Overall, fetching large data sets over HTTP repeatedly is not very reliable.
回答2:
Since this is for your dissertation, here is a hand:
## Folder were to save the results to disk.
## Ideally, use a new, empty folder. Easier then to load from disk
folder.out <- "~/mydissertation/sql_data_scrape/"
## Create the folder if not exist.
dir.create(folder.out, showWarnings=FALSE, recursive=TRUE)
## The larger this number, the more memory you will require.
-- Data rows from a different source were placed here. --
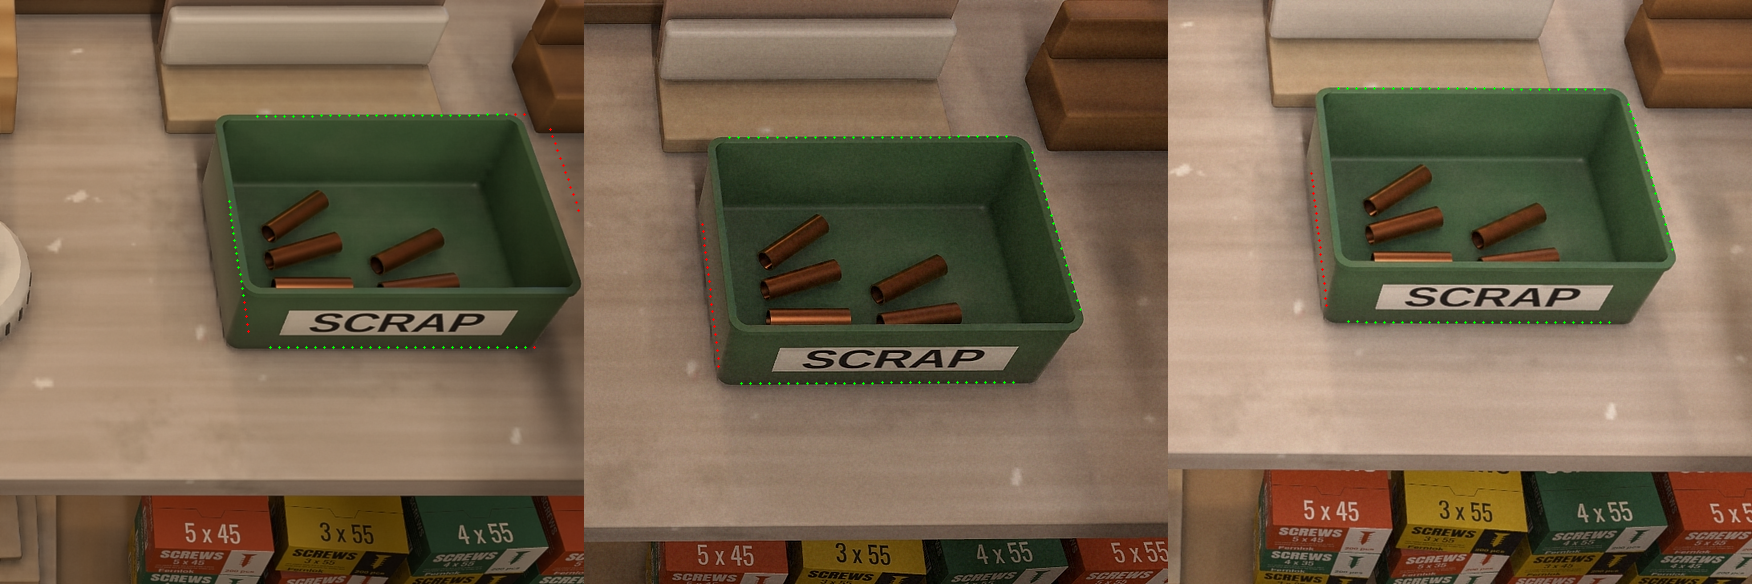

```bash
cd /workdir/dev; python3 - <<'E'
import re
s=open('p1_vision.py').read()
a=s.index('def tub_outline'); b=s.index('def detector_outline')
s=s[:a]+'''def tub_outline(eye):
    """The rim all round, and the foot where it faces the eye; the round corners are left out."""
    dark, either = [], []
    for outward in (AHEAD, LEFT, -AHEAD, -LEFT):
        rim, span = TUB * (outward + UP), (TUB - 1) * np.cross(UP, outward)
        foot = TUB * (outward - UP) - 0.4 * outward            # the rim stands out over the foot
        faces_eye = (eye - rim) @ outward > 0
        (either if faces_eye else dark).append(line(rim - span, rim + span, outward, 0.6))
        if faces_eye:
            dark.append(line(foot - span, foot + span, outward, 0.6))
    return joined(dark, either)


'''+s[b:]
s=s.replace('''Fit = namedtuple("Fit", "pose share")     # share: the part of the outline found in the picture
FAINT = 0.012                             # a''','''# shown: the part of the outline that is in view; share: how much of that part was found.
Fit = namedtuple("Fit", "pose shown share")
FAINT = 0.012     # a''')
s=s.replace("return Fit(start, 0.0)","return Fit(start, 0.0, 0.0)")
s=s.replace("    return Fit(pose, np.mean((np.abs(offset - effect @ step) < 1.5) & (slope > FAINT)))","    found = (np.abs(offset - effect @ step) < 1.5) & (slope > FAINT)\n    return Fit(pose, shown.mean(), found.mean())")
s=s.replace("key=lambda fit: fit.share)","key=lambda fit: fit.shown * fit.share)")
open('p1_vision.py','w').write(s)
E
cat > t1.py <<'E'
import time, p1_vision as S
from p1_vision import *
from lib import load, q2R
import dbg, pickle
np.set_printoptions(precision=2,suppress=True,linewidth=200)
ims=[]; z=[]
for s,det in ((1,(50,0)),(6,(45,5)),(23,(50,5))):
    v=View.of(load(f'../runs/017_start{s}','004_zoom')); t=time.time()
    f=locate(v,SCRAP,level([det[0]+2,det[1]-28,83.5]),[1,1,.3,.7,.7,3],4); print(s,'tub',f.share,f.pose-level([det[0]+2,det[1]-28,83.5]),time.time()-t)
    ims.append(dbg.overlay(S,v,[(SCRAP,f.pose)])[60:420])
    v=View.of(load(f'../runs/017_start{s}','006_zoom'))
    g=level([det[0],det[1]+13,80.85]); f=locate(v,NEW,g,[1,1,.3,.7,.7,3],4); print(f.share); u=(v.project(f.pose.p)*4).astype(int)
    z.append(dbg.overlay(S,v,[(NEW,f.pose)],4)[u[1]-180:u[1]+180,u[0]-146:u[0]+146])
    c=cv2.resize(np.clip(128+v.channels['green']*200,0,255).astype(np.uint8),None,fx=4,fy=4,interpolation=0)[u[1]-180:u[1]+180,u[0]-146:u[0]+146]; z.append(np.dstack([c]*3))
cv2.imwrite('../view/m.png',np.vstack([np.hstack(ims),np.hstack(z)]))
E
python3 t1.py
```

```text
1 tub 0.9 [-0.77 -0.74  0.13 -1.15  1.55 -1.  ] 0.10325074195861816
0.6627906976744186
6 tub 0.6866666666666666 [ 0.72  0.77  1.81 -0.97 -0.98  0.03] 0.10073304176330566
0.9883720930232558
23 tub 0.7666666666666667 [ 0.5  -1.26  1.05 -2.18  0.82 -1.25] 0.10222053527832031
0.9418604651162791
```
## If you are renting a large box on, say, EC2, then you can make this 100, or so
NumberOfOffsetsBetweenSaves <- 10
## The limit size per request
RQ_SIZE <- 1000
# First, retrieve total number of rows for the request
srdaRequestData(queryURL, "COUNT(*)", rq$from, rq$where,
DATA_SEP, ADD_SQL)
## Get the total number of rows
TotalRows <- as.numeric(srdaGetData())
TotalNumberOfRequests <- TotalRows %/% RQ_SIZE
TotalNumberOfGroups <- TotalNumberOfRequests %/% NumberOfOffsetsBetweenSaves + 1
## FYI: Total number of rows being requested is
## (NumberOfOffsetsBetweenSaves * RQ_SIZE * TotalNumberOfGroups)
for (g in seq(TotalNumberOfGroups)) {
ret <-
lapply(seq(NumberOfOffsetsBetweenSaves), function(i) {
## function(i) is the same code you have
## inside your for loop, but cleaned up.
# setup SQL pagination
if (rq$where == '')
rq$where <- '1=1'
rq$where <- paste(rq$where, 'LIMIT', RQ_SIZE, 'OFFSET', RQ_SIZE*g*(i-1))
# Submit data request
srdaRequestData(queryURL, rq$select, rq$from, rq$where,
DATA_SEP, ADD_SQL)
# retrieve result
data <- srdaGetData()
# some code
if (DEBUG) message("*", appendLF = FALSE)
### DONT ASSIGN TO dfList, JUST RETURN `data`
# xxxxxx DONT DO: xxxxx dfList <- c(dfList, data)
### INSTEAD:
## return
data
})
## save each iteration
file.out <- sprintf("%s/data_scrape_%04i.RDS", folder.out, g)
saveRDS(do.call(rbind, ret), file=file.out)
## OPTIONAL (this will be slower, but will keep your rams and goats in line)
# rm(ret)
# gc()
}
Then, once you are done scraping:
library(data.table)
folder.out <- "~/mydissertation/sql_data_scrape/"
files <- dir(folder.out, full=TRUE, pattern="\\.RDS$")
## Create an empty list
myData <- vector("list", length=length(files))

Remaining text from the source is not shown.